Lack of Vitamin D can cause depression

According to the St. Louis Post-Dispatch, researchers at Washington University School of Medicine studying the effects of vitamin D deficiency on the elderly have found a correlation of mild depression and forgetfulness with low levels of vitamin D, and as many as 75 percent of older adults suffer from a vitamin D deficiency.

[Editorial Comment: recently we purchased a bottle of Vitamin D at Trader Joe’s; compared to a bottle of prescription anti-depressant, it was loads cheaper and has no side effects. Your body can have a vitamin D deficiency that can cause mental symptoms; your body does not have a deficiency of any prescription anti-depressant drug. Drugs like these can only mask symptoms, they cannot and never will cure anything.]

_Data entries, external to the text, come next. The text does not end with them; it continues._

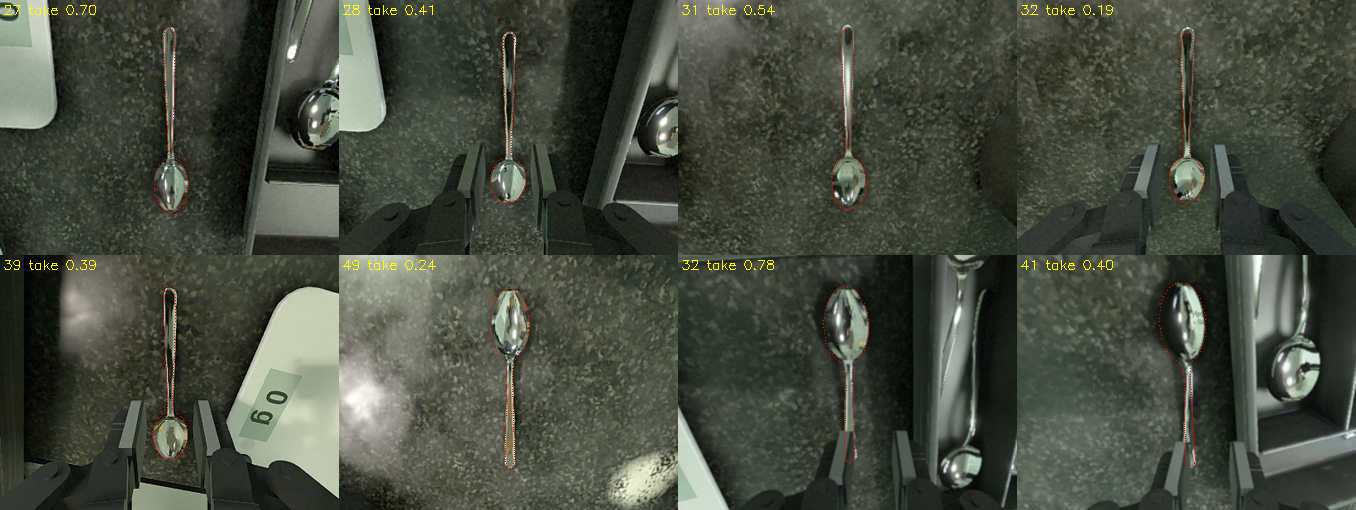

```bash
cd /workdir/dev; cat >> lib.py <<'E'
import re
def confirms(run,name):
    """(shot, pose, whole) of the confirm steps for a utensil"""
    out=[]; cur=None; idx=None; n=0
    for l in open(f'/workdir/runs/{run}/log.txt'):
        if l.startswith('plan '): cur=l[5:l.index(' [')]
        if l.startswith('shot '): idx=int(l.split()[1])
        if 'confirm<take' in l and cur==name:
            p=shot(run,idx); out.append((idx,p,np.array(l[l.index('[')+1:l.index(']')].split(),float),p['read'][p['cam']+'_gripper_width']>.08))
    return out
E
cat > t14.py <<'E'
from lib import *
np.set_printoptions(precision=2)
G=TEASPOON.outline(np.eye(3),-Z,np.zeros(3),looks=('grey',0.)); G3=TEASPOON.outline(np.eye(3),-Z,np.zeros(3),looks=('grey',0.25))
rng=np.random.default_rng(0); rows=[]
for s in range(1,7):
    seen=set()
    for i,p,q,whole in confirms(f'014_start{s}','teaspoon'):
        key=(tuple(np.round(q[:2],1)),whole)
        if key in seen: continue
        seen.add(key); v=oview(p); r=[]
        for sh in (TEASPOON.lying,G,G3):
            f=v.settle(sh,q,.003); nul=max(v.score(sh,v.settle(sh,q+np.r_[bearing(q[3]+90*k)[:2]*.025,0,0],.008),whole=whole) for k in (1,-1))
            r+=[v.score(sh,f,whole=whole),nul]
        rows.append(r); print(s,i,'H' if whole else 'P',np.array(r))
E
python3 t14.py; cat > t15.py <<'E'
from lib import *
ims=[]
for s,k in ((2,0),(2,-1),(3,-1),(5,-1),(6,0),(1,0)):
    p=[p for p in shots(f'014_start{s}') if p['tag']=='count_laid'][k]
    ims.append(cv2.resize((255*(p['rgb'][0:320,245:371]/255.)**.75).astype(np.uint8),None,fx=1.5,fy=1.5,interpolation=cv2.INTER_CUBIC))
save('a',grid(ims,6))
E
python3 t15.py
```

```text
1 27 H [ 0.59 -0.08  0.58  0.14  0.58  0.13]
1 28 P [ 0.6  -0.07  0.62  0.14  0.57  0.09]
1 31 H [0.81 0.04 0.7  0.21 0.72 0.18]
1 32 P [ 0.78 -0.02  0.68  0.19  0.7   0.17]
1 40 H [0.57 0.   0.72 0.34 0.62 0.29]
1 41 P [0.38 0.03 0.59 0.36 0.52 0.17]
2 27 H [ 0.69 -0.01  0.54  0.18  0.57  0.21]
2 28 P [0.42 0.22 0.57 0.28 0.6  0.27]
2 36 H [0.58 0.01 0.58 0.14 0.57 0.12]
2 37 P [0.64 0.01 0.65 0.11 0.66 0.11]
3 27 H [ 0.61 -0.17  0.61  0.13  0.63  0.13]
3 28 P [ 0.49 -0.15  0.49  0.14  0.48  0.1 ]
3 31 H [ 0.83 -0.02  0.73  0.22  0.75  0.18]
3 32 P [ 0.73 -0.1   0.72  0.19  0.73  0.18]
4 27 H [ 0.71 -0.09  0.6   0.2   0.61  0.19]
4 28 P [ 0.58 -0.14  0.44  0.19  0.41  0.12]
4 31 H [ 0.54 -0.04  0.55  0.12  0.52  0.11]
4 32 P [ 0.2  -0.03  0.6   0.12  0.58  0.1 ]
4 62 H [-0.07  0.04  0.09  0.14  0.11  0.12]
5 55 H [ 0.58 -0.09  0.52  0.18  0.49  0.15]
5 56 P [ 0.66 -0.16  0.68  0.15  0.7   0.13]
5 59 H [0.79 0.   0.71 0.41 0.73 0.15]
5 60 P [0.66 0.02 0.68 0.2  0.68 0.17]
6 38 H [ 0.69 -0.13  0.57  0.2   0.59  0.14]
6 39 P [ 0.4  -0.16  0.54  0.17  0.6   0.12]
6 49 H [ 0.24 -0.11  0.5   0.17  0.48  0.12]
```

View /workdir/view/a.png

Numerous studies show that undiagnosed and untreated physical problems can cause behavioral and emotional problems. Patients with actual physical conditions are routinely misdiagnosed with psychiatric disorders, then drugged and institutionalized. According to UCLA medical professor, Melvyn R. Werback, physicians diagnosing mental illness should check the patient’s dietary history and other nutritional factors. One state’s mental health evaluation field manual says that mental health professionals have a “legal obligation to recognize physical disease” that “may cause a patient’s mental disorder.”

Proper medical screening by non-psychiatric diagnostic specialists could eliminate more than 40% of psychiatric admissions. The emphasis of any mental health solution must be based on workable mental healing methods, beginning with a non-psychiatric medical examination of the patient and a diagnosis of any treatable physical ills affecting mental well-being.